Minerva stared out at more than three dozen solemn faces. They had gathered in the Great Hall of the school, during the middle of the night, just to speak. Just to gather together those who were known to fight, who would fight until the last and give all that they had to ensure that light would prevail. And to ensure that the memory of those who had done as such would never be forgotten.

They had been originally the minions of Albus Dumbledore, and they had passed on from him to her. They were just as loyal but not quite as young as once they had been. Others had joined their ranks where some had not been so lucky. Though they had been replaced, no one forgot those who had been lost, and none ever would be. They themselves and the work which they did were a standing tribute for those who could not make it, due to weakness, to unluckiness, or to pure sacrifice for others. They were the nameless faces, forgotten as the limelight passed onto the truly heroic, each of them committing feats of bravery in their own way, each of them fighting for causes just as noble as the highest and the most famous.

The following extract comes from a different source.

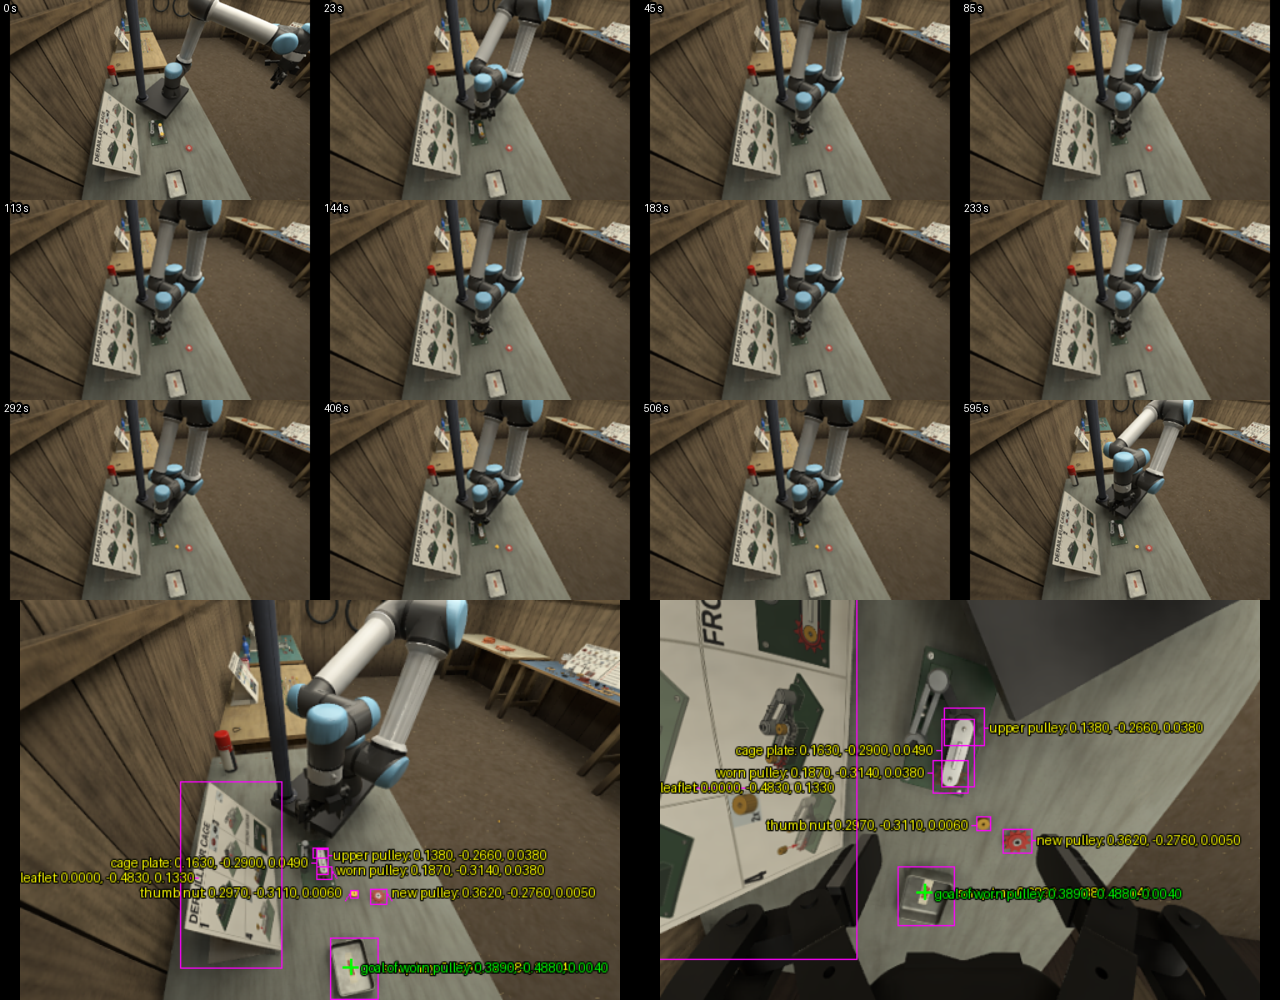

They were not Harry Potter, nor were they Albus Dumbledore, but they were brave and noble, intelligent and loyal, and they would fight for each and every person who could not fight for himself.

“It has begun,” said Minerva softly into the silence which smothered the group. It was not the eerie silence which had been present at the town hundreds of miles from Hogwarts, but a silence of anticipation, of mingled fear and resolve. “This night, a town was attacked. Dementors took every single person who hid within the walls of their home, and of one who tried to escape. Voldemort is no longer in hiding.”

The fear and resolve strengthened in each of them at this. They looked to each other, they held hands, clutched at each other, clutched at straws in the semi darkness, in the total silence. Not everyone could be their best in times of fright and stress, not everyone could hide their home and their family under the Fidelius charm, though they tried for the sake of those they loved. They could only fight in every way they could to ensure that they got though this, or as far through as possible.

“He will break out soon, there will not be much time before he roams the streets with those he commands, destroying all he passes. One town has fallen into the darkness this night, in more than one sense,” she continued. Things were becoming too real, too fast, once again. They weren’t prepared for the onslaught that was inevitable, and those who fought in secrecy, brewing potions of ultimate destruction and plotting one final theft were not either.

“Every magical being will be involved in this war, everyone who can fight will do so, in whatever way they can. You are the people who give the most in such a war, and the people who receive the least recognition. You give your lives, your souls, you families, you fought last time with everything you had to give, and you were rewarded with light.

“Now that darkness is looming once more, I ask of you, nay, I beg of you to give what you once did for the continuity of the light. Voldemort and his minions are closing in, and you are the only ones who can keep it at bay. It will spread all too fast, but as darkness, suspicion and fear spread, hope, faith and the light you can bring will do the same. Protect the Wizarding world, as once you did, and have faith that the world you love will remain together forever more.”

She fell silent, her own emotions too strong to fully hide. Her audience remained grave and quiet. Moments passed, and the hush was broken: Arthur Weasley got to his feet and began to clap. Several more followed suit, and Minerva couldn’t hide her smile as Weasleys, Bones, McKinnons and Browns joined in. Tonks, Dedalus, Elphias Doge, Aberforth, Arabella Figg, Hagrid, Mundungus and Hestia did the same. Few of the Order were missing, excepting those involved with the Horcruxes, and all who were present felt renewed, rejuvenated, and ready for their next battle.